In the upcoming year of 1929, Amelia placed third in the first Women s Air Derby in Santa Monica, California to Cleveland, Ohio. She set another record for women s of 181 miles per hour. On February 7, 1931 in Noank, New London, Amelia Mary Earhart and George Palmer Putnam were married. She asked George if she could keep her maiden name (Marlow 292). May 21, 1932, she made her flight across the Atlantic by plane the second solo time. Her name grew dramatically when she did it the second time around . She took action to help raise women s rights in aviation and ending male domination on the mew field. January 1935 made flight Hawaii to California, longer then United States to Europe. 1937, set around world with Fredrick Noonan, as her navigator, in a twin-engine Lockhead Electra. Completing more than two-thirds of her voyage in the distance, her plane vanished in Central Pacific near International Dateline (Earl 318).

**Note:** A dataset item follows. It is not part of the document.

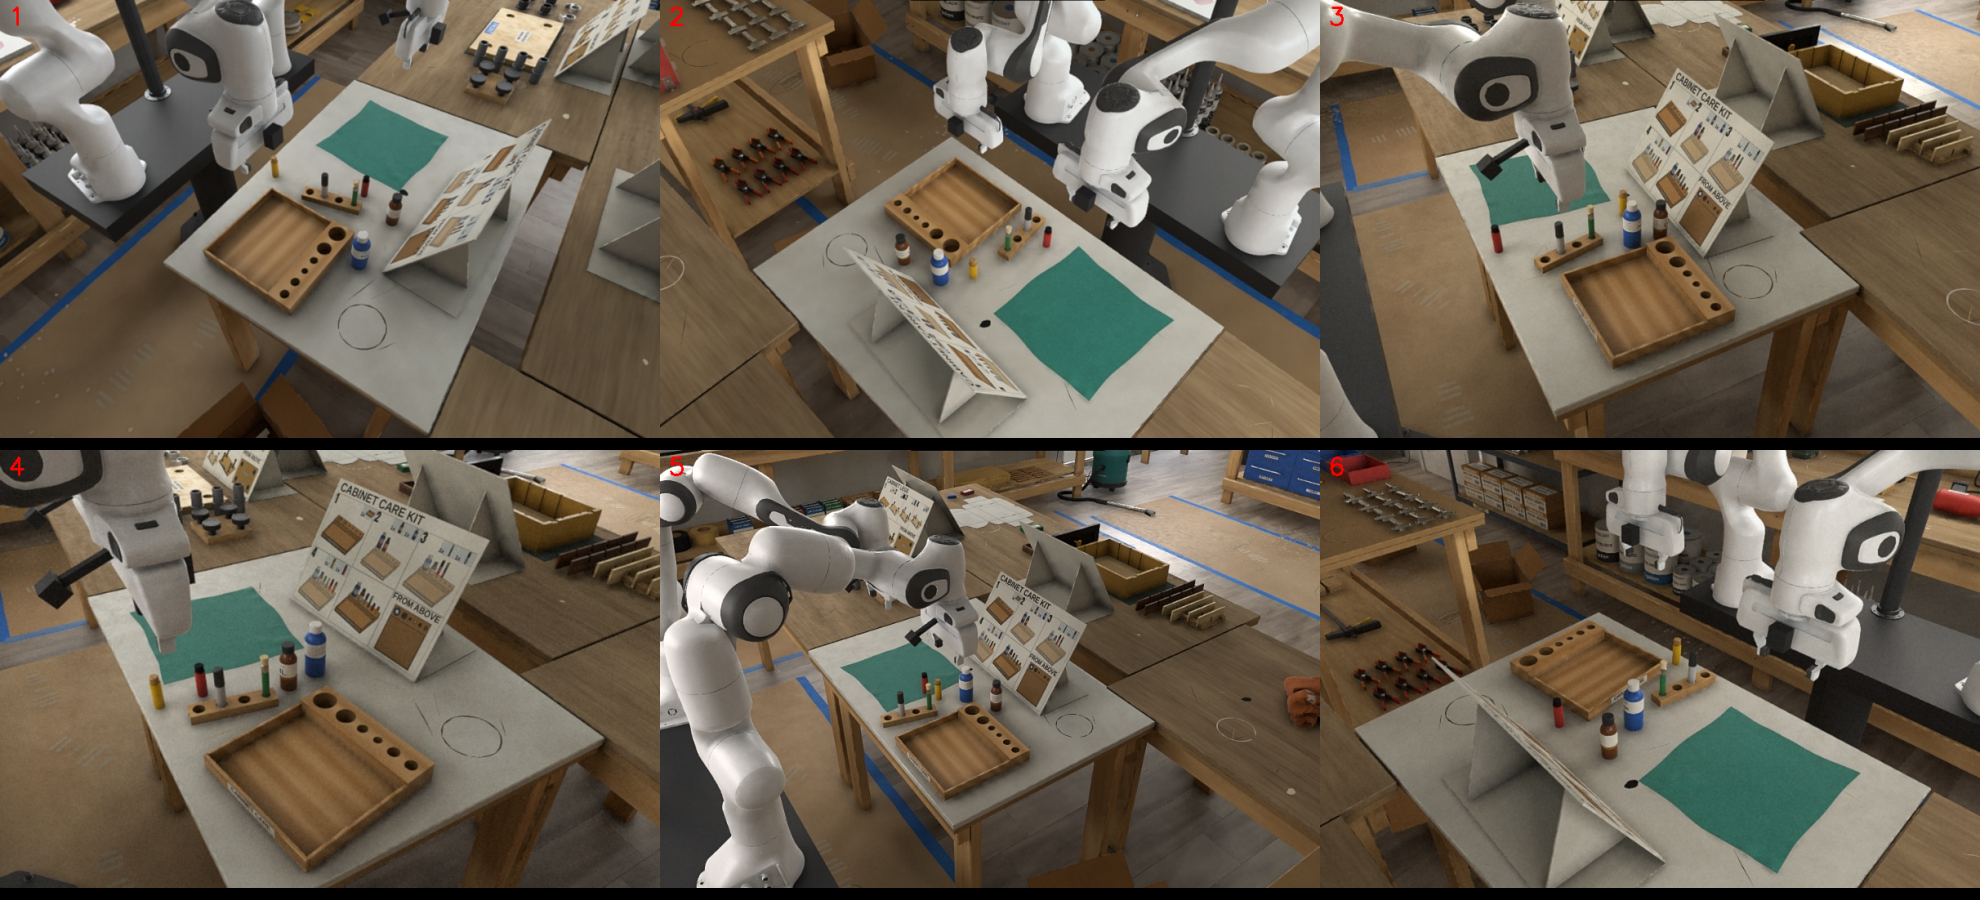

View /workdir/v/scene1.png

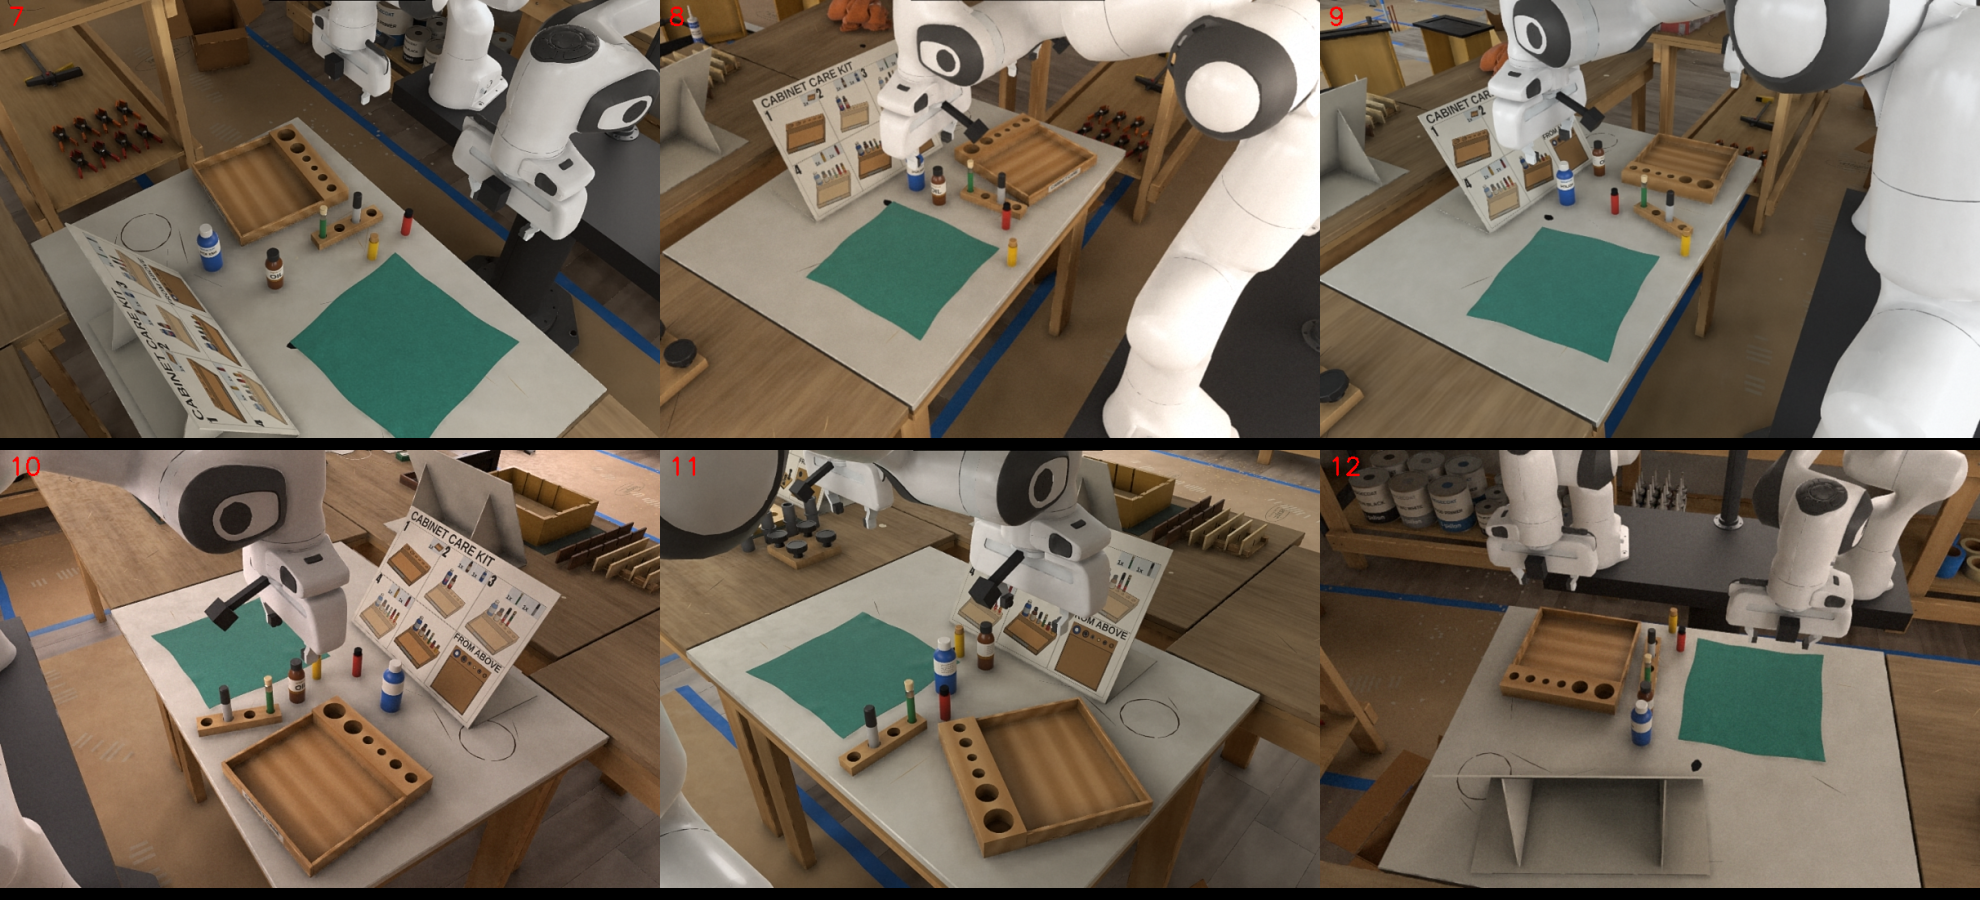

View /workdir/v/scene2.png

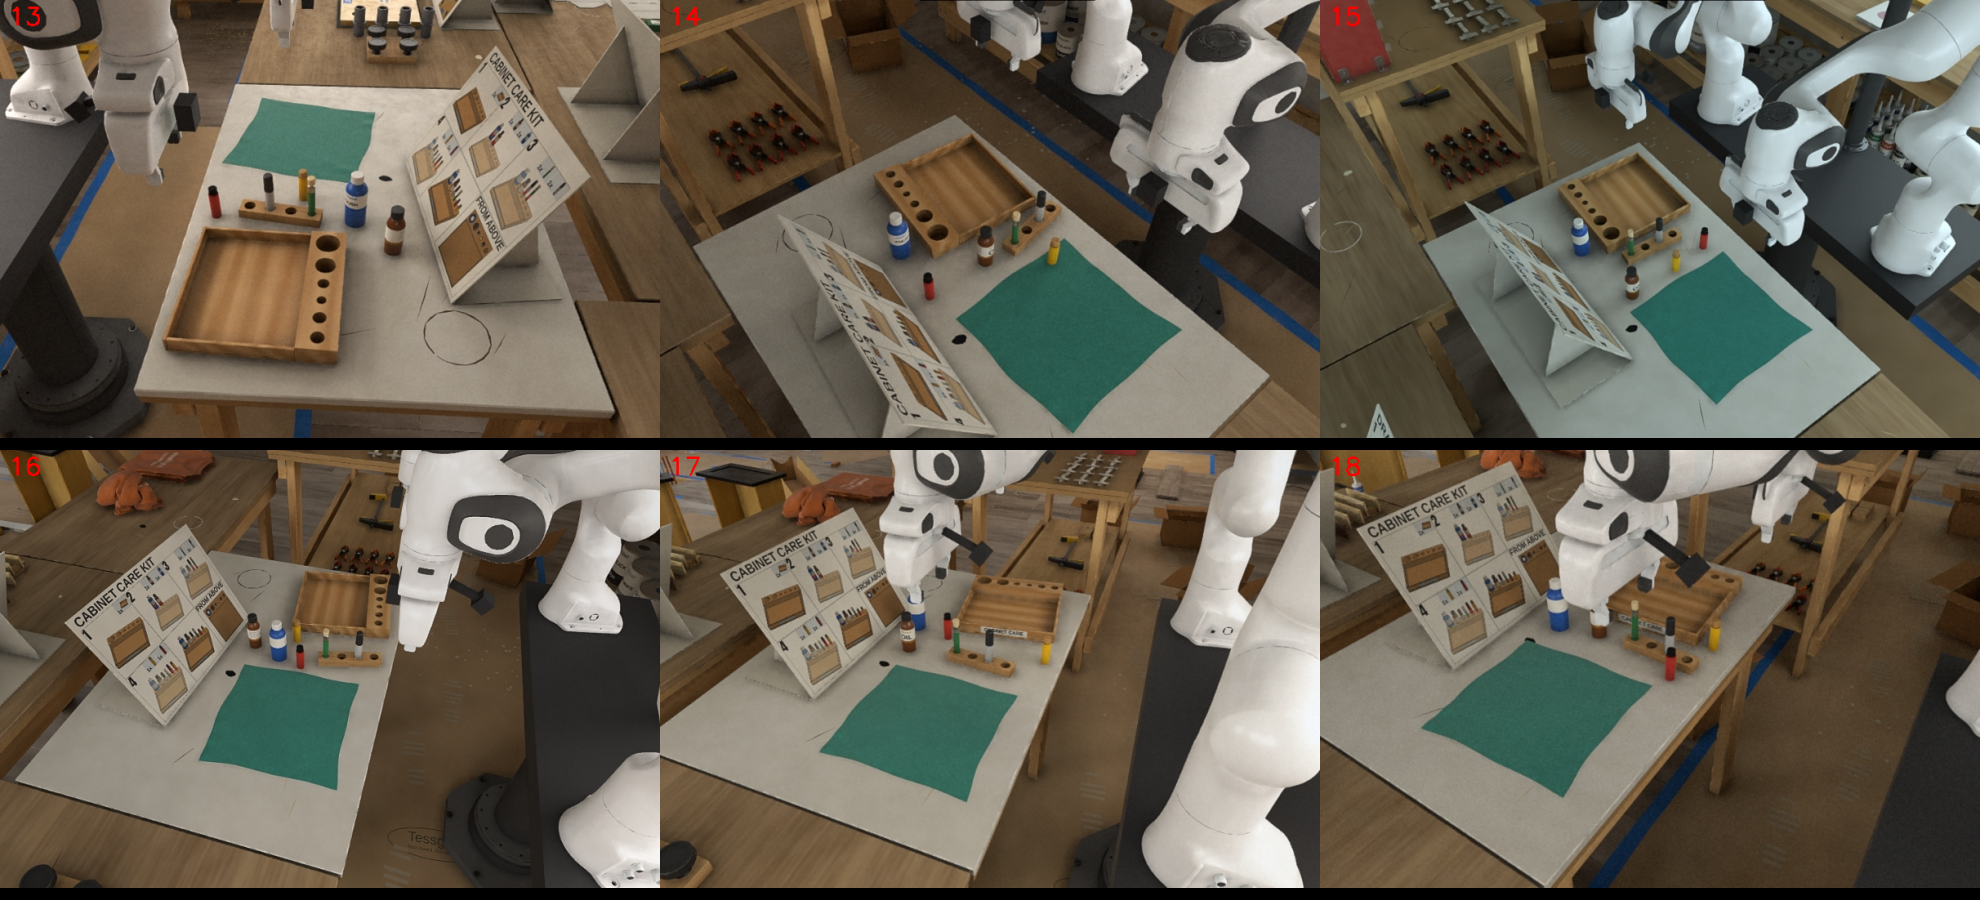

Professor Thomas E. Devine believes there are signs of Mrs. Earhart in the presence of Saipan prior to the American invasion in June 1944(www.ameliaearhar). Earhart made her solo ensemble transatlantic flight from Harbour Grace, New Foundland, to Ireland in 1932. In 1935 she set a record the first solo from Hawaii to the American Mainland. All the great naval searches failed to locate her, it was obvious and airline services announce that she had been lost at sea(”Earhart” 528).
Through the great years of women society today, Amelia Earhart has become one of the most recognized female, that fled through the Atlantic twice. Outstanding possibilities some say that she has lived longer than tabloids present it to be. Early Earhart witnesses ponder this declaration. She accomplished many details and supported several events to progress women s right in everything that mattered. Flying was her favorite, she stated, ” I shall be happy if my small exploit has drawn attention to the fact that women, too, are flying.” And flying she did.